BLOG | VIDA DIGITAL IDENTITY

Ketika Telah Menjadi Ancaman, Apakah Deepfake Tetap Menjadi Hiburan?

Written by VIDA | 2024 Apr 23 03:00:00

Deepfake semakin mudah dibuat berkat perkembangan software dan banyaknya foto yang beredar di internet. Berdasarkan data Reality Defender tahun 2023, video palsu yang dibuat menggunakan teknologi deepfake melonjak 900%. Orang-orang menggunakan deepfake untuk hiburan seperti menempelkan wajah mereka di wajah artis favorit mereka atau meniru suara tokoh terkenal. Artinya, deepfake tidak lagi dianggap sebagai teknologi sulit, melainkan hobi baru yang menghibur. 

Setidaknya ada 3 jenis deepfake yang bisa kita temukan di media sosial, yakni Face Swap, Voice Cloning Deepfake, dan AI-Generated Content. Jutaan konten sudah dibuat menggunakan teknologi tersebut, mulai dari hiburan semata hingga yang menimbulkan kontroversi. Beberapa orang terkenal yang pernah dibuatkan deepfake adalah Tom Cruise, Elon Musk, Volodymyr Zelenskyy, hingga presiden Indonesia Joko Widodo. Jika hanya untuk hiburan, deepfake memang seru. Tapi sayangnya, kini deepfake menjadi ancaman keamanan data.

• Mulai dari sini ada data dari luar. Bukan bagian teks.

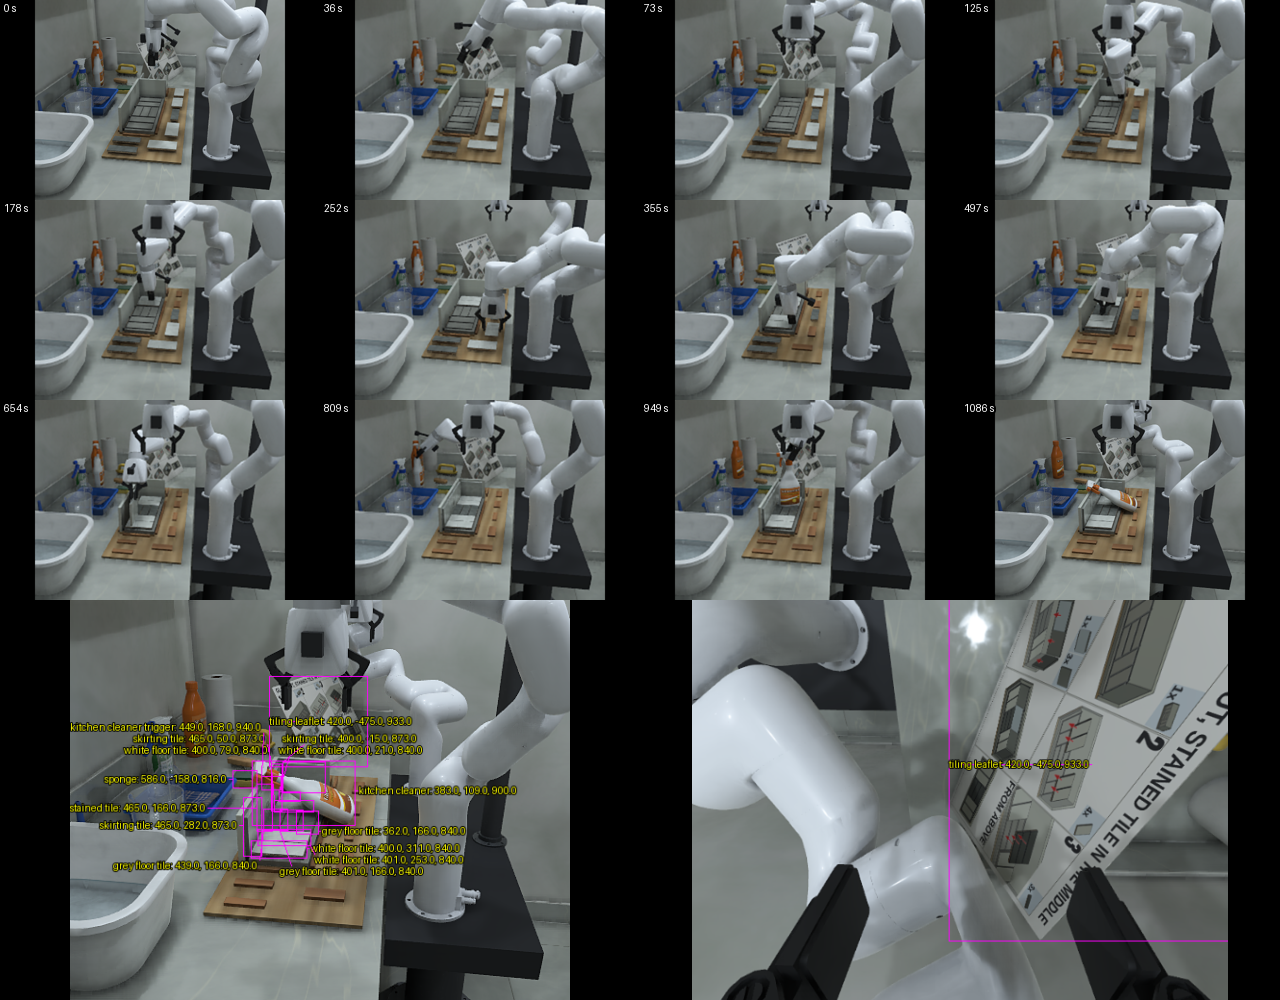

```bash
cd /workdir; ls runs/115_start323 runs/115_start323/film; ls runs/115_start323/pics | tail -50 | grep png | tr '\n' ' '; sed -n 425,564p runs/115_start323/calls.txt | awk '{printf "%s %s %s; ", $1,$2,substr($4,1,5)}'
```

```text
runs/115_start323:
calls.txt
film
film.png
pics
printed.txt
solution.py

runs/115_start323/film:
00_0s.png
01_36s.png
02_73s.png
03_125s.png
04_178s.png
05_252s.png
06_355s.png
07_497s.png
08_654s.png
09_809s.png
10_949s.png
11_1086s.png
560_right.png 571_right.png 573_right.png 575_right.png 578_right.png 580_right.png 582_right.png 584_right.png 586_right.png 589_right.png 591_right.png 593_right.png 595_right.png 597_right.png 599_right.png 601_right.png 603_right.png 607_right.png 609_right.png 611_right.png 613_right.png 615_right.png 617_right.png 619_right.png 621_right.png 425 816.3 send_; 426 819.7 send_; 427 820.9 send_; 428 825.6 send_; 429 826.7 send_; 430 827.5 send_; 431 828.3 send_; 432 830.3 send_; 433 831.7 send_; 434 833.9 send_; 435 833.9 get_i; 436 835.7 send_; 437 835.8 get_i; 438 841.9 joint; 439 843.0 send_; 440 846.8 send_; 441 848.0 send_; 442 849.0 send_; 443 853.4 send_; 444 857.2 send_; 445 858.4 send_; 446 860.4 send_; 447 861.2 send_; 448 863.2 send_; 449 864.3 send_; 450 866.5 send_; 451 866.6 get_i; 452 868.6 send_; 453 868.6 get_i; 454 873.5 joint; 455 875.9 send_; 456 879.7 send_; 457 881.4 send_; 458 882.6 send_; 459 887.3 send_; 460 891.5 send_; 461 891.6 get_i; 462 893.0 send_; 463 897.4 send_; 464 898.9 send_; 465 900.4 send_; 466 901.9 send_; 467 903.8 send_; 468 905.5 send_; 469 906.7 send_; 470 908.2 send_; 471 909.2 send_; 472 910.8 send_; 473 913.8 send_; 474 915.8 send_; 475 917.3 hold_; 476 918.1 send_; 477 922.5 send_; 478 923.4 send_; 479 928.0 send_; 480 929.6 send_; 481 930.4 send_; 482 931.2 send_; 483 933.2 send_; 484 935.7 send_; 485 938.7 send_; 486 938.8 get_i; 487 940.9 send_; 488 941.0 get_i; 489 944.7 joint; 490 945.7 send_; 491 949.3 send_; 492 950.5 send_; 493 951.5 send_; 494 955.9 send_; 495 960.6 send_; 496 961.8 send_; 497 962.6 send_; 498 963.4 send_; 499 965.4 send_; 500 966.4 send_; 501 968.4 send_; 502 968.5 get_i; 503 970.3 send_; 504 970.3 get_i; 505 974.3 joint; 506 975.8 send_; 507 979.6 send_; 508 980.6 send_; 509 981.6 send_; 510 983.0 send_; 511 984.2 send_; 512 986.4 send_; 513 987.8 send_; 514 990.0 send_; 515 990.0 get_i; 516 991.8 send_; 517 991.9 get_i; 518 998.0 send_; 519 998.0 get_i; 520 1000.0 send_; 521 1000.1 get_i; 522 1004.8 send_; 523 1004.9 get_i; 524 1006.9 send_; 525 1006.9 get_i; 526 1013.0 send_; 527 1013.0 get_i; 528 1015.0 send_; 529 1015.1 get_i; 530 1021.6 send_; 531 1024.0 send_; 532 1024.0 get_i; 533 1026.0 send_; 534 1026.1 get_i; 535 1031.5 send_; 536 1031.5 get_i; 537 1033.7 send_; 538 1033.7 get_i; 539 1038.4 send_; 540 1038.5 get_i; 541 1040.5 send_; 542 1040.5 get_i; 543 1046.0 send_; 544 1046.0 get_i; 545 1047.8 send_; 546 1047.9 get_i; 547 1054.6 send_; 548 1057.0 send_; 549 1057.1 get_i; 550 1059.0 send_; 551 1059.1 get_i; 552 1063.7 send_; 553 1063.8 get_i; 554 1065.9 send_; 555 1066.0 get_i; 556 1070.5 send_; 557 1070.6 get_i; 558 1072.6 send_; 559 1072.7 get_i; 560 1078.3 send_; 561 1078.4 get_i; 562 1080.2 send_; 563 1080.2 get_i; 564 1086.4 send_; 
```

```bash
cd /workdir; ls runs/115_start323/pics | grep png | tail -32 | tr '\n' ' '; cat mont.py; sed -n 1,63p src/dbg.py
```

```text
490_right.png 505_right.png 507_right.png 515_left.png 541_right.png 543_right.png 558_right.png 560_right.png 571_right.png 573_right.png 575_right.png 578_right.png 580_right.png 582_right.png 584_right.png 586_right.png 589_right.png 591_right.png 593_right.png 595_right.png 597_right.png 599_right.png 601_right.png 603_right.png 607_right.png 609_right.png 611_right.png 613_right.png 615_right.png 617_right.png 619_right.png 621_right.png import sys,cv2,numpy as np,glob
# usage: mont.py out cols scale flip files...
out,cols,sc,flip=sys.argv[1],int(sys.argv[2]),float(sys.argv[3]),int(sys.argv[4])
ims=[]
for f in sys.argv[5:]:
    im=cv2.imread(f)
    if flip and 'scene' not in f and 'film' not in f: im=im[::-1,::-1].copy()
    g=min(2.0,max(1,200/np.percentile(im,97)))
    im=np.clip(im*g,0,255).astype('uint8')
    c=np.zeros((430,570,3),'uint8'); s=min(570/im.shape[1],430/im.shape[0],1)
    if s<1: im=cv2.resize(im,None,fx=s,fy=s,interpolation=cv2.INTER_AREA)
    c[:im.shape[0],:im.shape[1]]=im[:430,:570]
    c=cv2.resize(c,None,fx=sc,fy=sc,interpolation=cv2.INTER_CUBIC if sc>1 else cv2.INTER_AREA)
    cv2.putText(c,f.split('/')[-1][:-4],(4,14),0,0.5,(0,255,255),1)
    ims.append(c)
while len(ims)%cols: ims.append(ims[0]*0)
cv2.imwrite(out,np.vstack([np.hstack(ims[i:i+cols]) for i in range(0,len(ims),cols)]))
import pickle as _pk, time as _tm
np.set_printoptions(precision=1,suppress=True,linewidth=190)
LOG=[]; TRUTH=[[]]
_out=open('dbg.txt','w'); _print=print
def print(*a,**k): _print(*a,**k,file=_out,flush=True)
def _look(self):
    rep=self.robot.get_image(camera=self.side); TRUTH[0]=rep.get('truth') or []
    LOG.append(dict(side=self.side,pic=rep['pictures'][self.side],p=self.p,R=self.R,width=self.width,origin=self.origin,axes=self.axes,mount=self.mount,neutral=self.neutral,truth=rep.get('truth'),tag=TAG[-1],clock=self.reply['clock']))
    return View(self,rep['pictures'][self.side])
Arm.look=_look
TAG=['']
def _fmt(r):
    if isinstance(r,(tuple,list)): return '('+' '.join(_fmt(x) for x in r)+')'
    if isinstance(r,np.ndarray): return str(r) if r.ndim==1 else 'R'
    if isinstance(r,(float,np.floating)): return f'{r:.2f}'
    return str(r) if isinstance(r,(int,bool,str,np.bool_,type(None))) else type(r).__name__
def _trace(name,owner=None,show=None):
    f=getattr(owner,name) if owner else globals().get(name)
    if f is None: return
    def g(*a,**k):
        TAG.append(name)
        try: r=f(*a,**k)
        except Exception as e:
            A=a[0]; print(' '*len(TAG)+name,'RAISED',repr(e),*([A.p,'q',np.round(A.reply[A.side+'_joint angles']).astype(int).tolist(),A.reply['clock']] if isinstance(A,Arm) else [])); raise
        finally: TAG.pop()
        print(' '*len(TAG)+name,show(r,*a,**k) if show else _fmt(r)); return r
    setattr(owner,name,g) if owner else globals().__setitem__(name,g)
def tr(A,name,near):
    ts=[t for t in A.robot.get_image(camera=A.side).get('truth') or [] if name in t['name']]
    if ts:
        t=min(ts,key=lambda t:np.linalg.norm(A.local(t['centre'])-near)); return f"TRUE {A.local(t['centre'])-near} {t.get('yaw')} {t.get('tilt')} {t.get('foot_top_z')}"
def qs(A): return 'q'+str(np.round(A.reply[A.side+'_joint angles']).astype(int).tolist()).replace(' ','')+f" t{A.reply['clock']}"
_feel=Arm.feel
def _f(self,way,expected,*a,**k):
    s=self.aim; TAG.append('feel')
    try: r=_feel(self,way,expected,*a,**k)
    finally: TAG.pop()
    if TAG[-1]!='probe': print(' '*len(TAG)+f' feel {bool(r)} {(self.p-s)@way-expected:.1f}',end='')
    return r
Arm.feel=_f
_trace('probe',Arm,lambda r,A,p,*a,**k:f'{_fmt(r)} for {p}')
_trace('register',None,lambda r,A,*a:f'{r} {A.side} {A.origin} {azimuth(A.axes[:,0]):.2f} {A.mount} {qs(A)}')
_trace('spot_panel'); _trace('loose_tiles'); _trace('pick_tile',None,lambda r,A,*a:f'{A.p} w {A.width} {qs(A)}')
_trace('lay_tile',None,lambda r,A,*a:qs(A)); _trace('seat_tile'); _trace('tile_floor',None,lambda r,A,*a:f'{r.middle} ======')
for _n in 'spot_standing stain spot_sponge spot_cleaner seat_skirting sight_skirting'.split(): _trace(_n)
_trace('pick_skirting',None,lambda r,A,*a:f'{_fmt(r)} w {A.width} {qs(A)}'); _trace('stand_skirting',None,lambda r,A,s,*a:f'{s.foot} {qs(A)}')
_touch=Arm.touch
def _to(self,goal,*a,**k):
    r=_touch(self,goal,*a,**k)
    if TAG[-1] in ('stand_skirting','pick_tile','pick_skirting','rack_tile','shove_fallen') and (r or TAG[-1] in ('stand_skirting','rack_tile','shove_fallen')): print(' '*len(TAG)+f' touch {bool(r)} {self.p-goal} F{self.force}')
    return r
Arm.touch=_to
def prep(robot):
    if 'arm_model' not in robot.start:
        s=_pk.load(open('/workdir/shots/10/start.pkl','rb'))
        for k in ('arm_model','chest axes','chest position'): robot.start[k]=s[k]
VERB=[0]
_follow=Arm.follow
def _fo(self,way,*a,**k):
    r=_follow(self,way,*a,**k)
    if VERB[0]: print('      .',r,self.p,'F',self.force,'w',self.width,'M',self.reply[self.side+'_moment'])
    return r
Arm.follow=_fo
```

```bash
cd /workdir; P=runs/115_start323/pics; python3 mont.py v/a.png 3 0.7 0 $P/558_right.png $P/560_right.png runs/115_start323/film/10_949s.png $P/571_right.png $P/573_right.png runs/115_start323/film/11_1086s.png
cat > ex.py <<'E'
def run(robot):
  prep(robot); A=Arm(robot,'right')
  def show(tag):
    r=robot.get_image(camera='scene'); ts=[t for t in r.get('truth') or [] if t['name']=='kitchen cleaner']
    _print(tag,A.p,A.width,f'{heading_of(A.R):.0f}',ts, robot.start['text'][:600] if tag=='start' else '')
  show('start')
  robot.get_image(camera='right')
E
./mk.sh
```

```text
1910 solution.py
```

Pada survey di tahun 2022 yang melibatkan 125 ahli keamanan siber, 66% mengatakan telah mengalami kejahatan siber dengan deepfake. PBB juga mengeluarkan laporan di tahun 2024 yang menunjukkan penipuan siber di Asia Tenggara semakin bervariasi yakni penipuan perbankan online, blockchain, transaksi cryptocurrency, dan kejahatan siber lainnya. Di Indonesia, sebuah bank pernah melaporkan penipuan berupa pengajuan kredit yang ternyata menggunakan deepfake. 

Saat ini, deepfake memang telah disalahgunakan untuk menipu proses verifikasi. Ketika mendaftar sebuah aplikasi lewat handphone, Anda pasti selalu melewati tahap selfie yang disebut verifikasi biometrik. Pada tahap ini, sistem aplikasi tersebut mengidentifikasi apakah benar Anda adalah pemilik data pribadi yang didaftarkan. Namun, proses ini menjadi tidak aman ketika wajah Anda bisa diganti oleh deepfake. Segawat apa ancaman deepfake untuk bisnis? 

Data dari Finextra menunjukkan lonjakan kerugian bisnis akibat deepfake dari $243,000 menjadi $35 juta. Namun, dampaknya tidak sebatas kerugian finansial. Serangan deepfake pada bisnis dapat mengakibatkan penurunan kepercayaan konsumen, biaya pemulihan reputasi yang mahal, hingga pemecatan karyawan. Rata-rata biaya penanganan pelanggaran data pada tahun 2023 meningkat menjadi USD 4,45 juta yang termasuk biaya untuk deteksi, respons, mitigasi, dan penanganan dampak pelanggaran tersebut. Sayangnya, banyak industri kurang memiliki pengetahuan yang memadai tentang teknologi deepfake dan teknik penipuan. 

Lalu sampai batas mana deepfake bisa digunakan secara etis? Sejauh ini, industri film dan influencer visual dianggap paling aman untuk menggunakan deepfake. Contoh dalam industri film adalah pada The Mandalorian (Star Wars series) ketika tokoh Luke Skywalker muda muncul diperankan oleh Mark Hamill yang saat itu sudah tua. 

Pada bidang marketing, deepfake telah digunakan untuk membuat influencer virtual. Influencer buatan ini memiliki penampilan dan kepribadian yang mirip dengan manusia, hanya saja sepenuhnya dibuat menggunakan AI. Biaya untuk influencer virtual disebut-sebut lebih murah daripada influencer manusia karena seluruhnya menggunakan AI. Perusahaan menggunakan influencer virtual untuk kampanye marketing, launching merek, hingga brand ambassador.  

Ketika inovasi deepfake memberikan sejumlah manfaat, penting juga untuk memberikan batasan agar deepfake tidak menjadi sumber kejahatan. Sebab, ketika deepfake telah menjadi ancaman, masih pantaskah ia disebut hiburan?